Distribution-Free Conformal Joint Prediction Regions for Neural Marked Temporal Point Processes
Victor Dheur, Tanguy Bosser, Rafael Izbicki, Souhaib Ben Taieb
TL;DR
This work tackles uncertainty quantification for neural marked temporal point processes by applying distribution-free conformal prediction to construct joint prediction regions for the next event's arrival time $\tau$ and its mark $k$ with finite-sample marginal coverage. It introduces two principal approaches: a naive method that combines univariate CP regions and a sharper Conformal HDR (C-HDR) strategy that leverages the joint predictive density $\hat{f}(\tau,k|\boldsymbol{h})$ to exclude unlikely combinations and improve sharpness, with an asymptotic guarantee on conditional coverage if estimators are consistent. The study also develops univariate CP methods for time (C-QR/C-QRL/C-HDR-left) and for marks (RAPS/APS with conformal calibration and C-PROB), and evaluates them on real-world datasets plus synthetic Hawkes data using neural TPP models like CLNM, FNN, RMTPP, and SAHP. Empirical results show that HDR-based joint regions outperform naive combinations by accounting for interdependencies, achieving reliable marginal coverage and competitive conditional coverage, thereby enabling sharper and more informative forecasts for sequential events. The findings advance uncertainty quantification for mixed-type targets in neural TPPs and have practical implications for forecasting in domains such as healthcare, finance, and social data.
Abstract
Sequences of labeled events observed at irregular intervals in continuous time are ubiquitous across various fields. Temporal Point Processes (TPPs) provide a mathematical framework for modeling these sequences, enabling inferences such as predicting the arrival time of future events and their associated label, called mark. However, due to model misspecification or lack of training data, these probabilistic models may provide a poor approximation of the true, unknown underlying process, with prediction regions extracted from them being unreliable estimates of the underlying uncertainty. This paper develops more reliable methods for uncertainty quantification in neural TPP models via the framework of conformal prediction. A primary objective is to generate a distribution-free joint prediction region for an event's arrival time and mark, with a finite-sample marginal coverage guarantee. A key challenge is to handle both a strictly positive, continuous response and a categorical response, without distributional assumptions. We first consider a simple but conservative approach that combines individual prediction regions for the event's arrival time and mark. Then, we introduce a more effective method based on bivariate highest density regions derived from the joint predictive density of arrival times and marks.
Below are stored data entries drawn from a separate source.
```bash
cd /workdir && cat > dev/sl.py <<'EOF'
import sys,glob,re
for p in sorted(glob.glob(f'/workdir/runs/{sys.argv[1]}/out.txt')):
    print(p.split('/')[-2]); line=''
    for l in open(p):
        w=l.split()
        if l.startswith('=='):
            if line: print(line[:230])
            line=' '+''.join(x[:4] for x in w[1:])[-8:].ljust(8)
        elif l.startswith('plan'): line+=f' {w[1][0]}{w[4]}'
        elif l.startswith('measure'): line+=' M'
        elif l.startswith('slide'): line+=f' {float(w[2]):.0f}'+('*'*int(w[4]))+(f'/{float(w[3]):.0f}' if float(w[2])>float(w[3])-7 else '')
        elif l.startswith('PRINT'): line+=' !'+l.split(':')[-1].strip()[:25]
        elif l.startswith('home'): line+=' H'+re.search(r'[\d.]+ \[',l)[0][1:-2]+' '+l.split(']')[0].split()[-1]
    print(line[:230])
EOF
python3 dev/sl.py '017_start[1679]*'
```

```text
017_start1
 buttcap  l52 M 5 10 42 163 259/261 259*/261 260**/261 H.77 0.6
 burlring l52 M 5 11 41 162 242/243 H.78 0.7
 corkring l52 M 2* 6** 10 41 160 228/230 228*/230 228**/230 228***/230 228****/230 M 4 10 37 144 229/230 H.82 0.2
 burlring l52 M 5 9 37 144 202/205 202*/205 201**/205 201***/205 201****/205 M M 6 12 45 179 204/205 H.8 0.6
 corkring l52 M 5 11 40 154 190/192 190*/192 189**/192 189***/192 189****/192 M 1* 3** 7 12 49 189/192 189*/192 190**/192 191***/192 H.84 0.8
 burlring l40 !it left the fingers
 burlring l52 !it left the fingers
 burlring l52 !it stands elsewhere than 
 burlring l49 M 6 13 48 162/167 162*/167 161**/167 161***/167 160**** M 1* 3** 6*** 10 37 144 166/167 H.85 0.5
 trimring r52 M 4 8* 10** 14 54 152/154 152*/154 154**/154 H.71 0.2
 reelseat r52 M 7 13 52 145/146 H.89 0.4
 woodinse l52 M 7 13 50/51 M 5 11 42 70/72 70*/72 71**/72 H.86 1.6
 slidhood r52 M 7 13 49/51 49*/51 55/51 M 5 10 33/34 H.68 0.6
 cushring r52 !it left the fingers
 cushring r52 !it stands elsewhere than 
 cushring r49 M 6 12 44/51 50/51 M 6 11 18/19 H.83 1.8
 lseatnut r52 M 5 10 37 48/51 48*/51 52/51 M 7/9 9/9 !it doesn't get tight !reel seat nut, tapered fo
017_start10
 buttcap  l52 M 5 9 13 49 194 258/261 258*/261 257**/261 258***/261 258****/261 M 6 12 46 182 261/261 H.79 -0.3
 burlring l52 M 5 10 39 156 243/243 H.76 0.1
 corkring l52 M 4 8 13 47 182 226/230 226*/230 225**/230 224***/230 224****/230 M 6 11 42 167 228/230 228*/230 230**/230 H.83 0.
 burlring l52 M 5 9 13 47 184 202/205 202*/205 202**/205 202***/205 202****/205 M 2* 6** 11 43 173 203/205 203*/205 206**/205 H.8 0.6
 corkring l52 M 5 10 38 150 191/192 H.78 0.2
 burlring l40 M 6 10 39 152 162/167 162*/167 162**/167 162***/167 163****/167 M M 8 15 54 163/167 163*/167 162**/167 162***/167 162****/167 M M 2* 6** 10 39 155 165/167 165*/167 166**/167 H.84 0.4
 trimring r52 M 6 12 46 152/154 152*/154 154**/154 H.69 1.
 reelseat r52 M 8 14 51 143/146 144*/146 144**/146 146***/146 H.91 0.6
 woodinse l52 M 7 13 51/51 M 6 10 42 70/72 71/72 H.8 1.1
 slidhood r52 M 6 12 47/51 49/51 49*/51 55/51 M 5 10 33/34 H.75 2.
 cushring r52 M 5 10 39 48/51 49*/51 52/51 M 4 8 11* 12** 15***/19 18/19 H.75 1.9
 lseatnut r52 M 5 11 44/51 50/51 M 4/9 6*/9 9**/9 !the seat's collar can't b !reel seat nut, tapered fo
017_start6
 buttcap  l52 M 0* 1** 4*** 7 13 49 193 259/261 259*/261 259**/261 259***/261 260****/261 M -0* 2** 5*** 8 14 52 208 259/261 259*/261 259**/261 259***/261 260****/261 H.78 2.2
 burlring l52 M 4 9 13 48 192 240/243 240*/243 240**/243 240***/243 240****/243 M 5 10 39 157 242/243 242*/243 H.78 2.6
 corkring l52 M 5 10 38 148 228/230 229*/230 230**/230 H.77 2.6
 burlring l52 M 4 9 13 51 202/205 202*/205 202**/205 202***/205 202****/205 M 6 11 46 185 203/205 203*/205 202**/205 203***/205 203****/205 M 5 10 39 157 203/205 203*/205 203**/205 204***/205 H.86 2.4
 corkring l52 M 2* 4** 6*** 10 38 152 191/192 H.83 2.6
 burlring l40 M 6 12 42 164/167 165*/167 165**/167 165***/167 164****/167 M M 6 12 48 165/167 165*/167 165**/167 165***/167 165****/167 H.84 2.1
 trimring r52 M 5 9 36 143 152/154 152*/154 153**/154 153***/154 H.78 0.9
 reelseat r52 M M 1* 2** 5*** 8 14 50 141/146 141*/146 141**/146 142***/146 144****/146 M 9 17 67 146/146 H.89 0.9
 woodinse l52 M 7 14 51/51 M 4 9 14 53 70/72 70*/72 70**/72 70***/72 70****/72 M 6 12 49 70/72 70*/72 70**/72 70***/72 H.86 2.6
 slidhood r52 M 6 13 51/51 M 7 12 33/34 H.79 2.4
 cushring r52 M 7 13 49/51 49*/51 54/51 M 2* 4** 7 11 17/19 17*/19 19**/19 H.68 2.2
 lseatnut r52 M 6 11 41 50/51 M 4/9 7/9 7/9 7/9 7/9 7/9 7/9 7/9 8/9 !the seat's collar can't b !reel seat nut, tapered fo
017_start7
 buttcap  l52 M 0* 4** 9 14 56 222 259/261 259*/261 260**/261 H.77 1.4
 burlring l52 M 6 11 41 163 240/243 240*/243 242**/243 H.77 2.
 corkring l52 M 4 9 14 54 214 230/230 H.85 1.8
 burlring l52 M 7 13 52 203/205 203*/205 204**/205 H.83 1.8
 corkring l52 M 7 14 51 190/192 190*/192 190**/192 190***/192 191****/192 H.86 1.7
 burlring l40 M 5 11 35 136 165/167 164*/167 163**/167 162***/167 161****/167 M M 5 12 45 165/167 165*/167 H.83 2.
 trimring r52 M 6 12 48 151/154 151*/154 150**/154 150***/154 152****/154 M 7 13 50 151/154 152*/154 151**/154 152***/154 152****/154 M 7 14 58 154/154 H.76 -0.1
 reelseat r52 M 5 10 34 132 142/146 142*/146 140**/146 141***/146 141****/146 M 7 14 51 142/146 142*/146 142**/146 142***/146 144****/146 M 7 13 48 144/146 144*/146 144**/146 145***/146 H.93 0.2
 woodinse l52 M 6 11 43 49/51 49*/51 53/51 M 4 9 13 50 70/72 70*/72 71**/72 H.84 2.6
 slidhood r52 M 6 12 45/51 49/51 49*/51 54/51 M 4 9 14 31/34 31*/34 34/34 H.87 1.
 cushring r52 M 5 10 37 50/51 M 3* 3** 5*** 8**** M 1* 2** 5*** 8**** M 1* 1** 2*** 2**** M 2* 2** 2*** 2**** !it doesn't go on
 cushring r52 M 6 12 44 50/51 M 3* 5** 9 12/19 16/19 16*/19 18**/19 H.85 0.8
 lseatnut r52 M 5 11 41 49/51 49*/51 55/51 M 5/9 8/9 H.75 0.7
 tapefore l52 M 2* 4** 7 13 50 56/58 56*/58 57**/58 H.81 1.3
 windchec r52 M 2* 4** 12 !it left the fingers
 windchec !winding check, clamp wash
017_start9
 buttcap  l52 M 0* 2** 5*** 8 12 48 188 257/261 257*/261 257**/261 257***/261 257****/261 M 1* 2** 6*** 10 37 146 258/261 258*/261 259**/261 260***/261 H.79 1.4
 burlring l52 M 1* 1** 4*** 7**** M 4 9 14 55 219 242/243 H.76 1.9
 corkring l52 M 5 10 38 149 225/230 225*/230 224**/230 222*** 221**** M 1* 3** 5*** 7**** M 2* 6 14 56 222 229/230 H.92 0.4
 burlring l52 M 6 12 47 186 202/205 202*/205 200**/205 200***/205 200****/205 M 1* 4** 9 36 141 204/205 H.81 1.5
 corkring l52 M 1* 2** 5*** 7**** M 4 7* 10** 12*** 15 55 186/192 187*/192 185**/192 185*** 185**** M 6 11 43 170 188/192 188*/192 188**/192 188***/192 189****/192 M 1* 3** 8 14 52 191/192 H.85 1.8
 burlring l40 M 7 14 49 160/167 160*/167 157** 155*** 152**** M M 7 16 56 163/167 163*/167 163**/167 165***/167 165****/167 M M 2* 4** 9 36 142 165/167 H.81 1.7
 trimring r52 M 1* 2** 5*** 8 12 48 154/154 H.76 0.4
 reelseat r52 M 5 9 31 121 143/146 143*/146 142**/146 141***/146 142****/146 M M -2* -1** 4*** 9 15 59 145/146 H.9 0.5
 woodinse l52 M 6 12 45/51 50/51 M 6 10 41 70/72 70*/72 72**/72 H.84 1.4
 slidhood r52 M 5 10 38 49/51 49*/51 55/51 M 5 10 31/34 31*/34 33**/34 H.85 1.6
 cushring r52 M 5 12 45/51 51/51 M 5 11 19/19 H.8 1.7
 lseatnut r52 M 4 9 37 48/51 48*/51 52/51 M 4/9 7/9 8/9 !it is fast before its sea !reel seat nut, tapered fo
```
By leveraging the dependencies between these two variables, this method excludes unlikely combinations of the two, resulting in sharper prediction regions while still attaining the pre-specified coverage level. We also explore the generation of individual univariate prediction regions for events' arrival times and marks through conformal regression and classification techniques. Moreover, we evaluate the stronger notion of conditional coverage. Finally, through extensive experimentation on both simulated and real-world datasets, we assess the validity and efficiency of these methods.